I had lots of crushes in school, and by the time I graduated high school, having not yet had anything like a boyfriend, or indeed a date, I had formulated a Plan. I was only going to allow myself to indulge in a crush if the guy was interested in me. I am still convinced this was a good principle, but being unbalanced, led me into six years of misery. I succumbed to the "But he loves me," argument for staying in an unsatisfying and dysfunctional relationship.

I knew, in the deep of night, in the dark of my heart, that I was never in love with the ex. I loved him in the way I treated him, but I never had that spark. I simply did not think anyone else would love me. And he told me he was the only one who woud love me. He had the spark, but never treated me lovingly. There were always two different rules for polite behaviour, one for him, one for me. He would correct me for standing with my weight on one leg, or fingering my toes (a comforting habit indulged when home only.) He treated these as bad habits he was helping me stop. (Huh?) He always took the waiter's side against my ineptness ordering in restaurants, and hated losing any game to me. There were far worse things done that would drive me to escape, but these small acts of dismissal, competitiveness and petty complaint stay with me more. The signs I missed, the clues I can only see clearly now. What I could spot at a glance now, I did not even know to look for then.

When I got to know D, I was raw and damaged, angry and deeply distrustful. He was young and very inexperienced, with only his friends' misadventures with girlfriends throughout high school to inform him. We approached each other with great caution.
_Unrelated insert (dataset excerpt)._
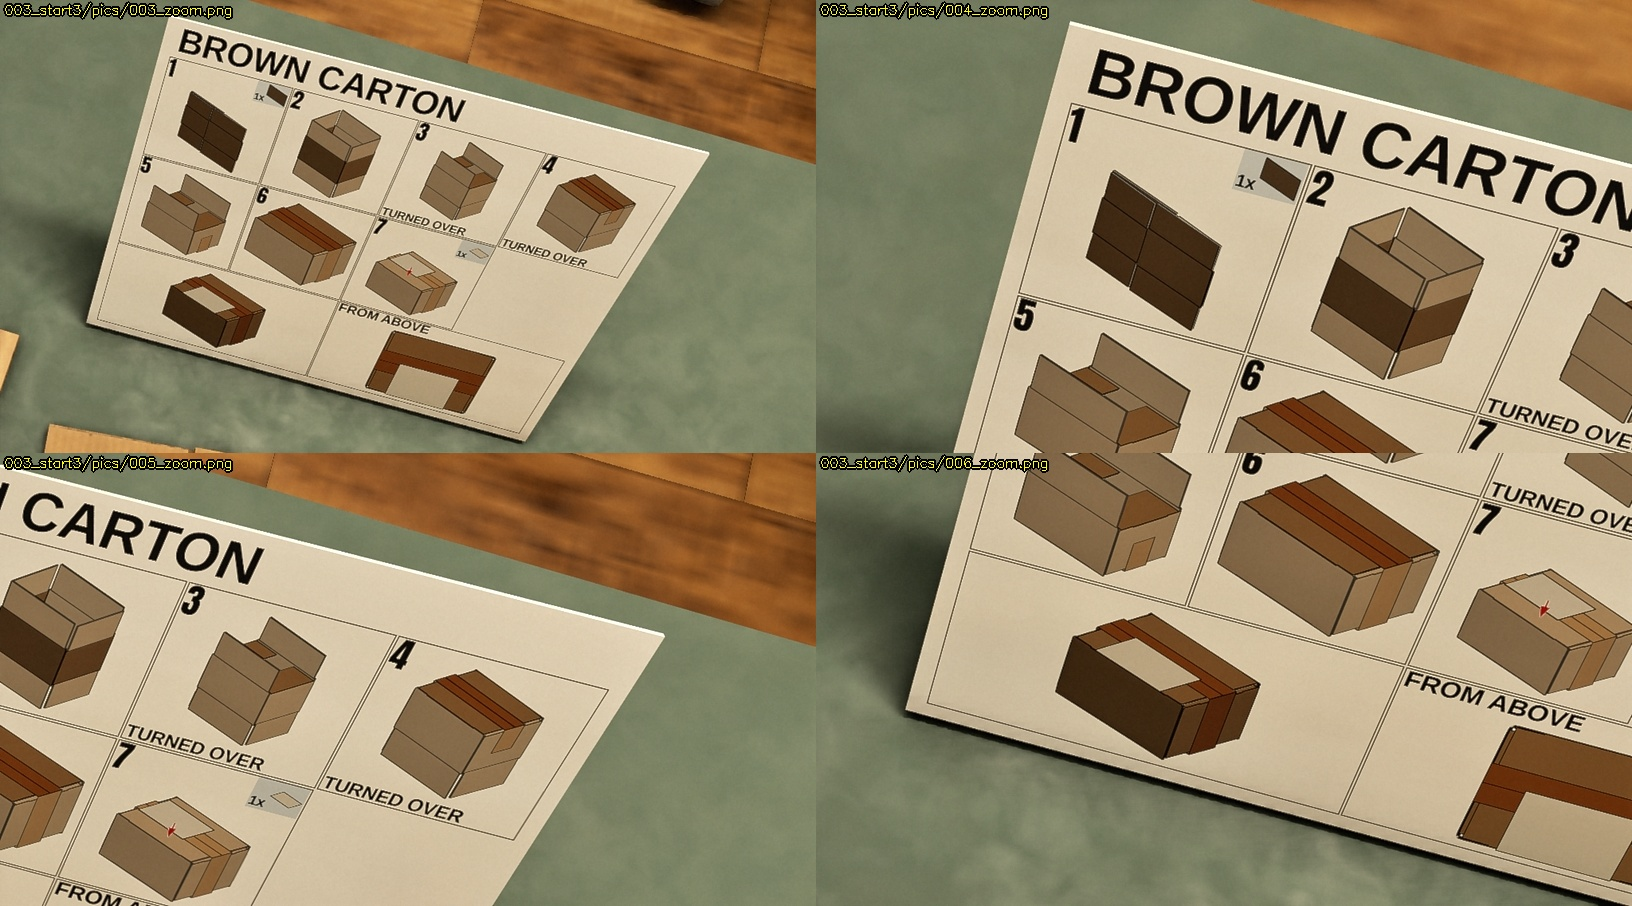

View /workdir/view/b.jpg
We talked. We spent time together, quite a lot due to sitting in Colorado Springs waiting to be sent to Saudi Arabia. We joked and asked questions and offered confidences. We pulled back, and misunderstood, and tried again, apologized and spent more time together. We each proved ourselves trustworthy, and began to trust. We talked about everything, anything, and made each other laugh. He coaxed me out, never judging me or complaining about me, never forcing.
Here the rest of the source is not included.